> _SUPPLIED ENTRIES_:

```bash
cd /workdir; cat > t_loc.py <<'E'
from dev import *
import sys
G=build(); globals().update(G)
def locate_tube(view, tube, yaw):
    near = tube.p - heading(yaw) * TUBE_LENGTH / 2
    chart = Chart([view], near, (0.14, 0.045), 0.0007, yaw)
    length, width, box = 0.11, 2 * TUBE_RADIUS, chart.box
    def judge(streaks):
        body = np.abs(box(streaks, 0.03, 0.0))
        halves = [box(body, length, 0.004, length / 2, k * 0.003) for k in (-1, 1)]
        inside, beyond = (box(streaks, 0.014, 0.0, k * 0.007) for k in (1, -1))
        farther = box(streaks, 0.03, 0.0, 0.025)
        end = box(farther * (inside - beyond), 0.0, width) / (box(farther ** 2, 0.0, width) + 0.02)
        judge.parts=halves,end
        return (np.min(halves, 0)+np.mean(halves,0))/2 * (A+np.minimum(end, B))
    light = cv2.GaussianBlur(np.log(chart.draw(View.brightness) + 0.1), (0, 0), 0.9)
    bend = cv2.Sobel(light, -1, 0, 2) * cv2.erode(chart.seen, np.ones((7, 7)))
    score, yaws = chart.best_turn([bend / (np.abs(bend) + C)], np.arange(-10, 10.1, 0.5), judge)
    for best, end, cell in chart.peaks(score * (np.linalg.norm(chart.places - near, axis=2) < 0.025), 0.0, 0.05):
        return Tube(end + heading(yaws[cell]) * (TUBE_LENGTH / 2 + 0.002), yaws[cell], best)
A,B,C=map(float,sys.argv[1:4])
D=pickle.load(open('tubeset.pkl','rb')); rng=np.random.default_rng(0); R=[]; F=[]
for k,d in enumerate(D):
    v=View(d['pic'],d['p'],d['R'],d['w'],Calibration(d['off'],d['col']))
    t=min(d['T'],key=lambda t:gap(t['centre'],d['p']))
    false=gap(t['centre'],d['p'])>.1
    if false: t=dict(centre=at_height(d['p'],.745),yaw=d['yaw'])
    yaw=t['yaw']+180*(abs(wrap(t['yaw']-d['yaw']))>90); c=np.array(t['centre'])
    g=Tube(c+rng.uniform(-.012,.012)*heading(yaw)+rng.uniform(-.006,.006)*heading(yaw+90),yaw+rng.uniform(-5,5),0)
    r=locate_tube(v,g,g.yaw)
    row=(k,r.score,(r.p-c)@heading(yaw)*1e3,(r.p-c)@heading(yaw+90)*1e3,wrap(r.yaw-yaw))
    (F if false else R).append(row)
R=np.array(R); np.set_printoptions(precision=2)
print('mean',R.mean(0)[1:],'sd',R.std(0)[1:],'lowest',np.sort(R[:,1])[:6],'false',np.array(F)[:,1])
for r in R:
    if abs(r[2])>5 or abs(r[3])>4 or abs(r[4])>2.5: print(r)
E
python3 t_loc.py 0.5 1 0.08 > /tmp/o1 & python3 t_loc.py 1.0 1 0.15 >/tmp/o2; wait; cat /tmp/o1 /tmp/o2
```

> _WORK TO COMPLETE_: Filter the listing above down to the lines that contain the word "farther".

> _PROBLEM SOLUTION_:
        farther = box(streaks, 0.03, 0.0, 0.025)
        end = box(farther * (inside - beyond), 0.0, width) / (box(farther ** 2, 0.0, width) + 0.02)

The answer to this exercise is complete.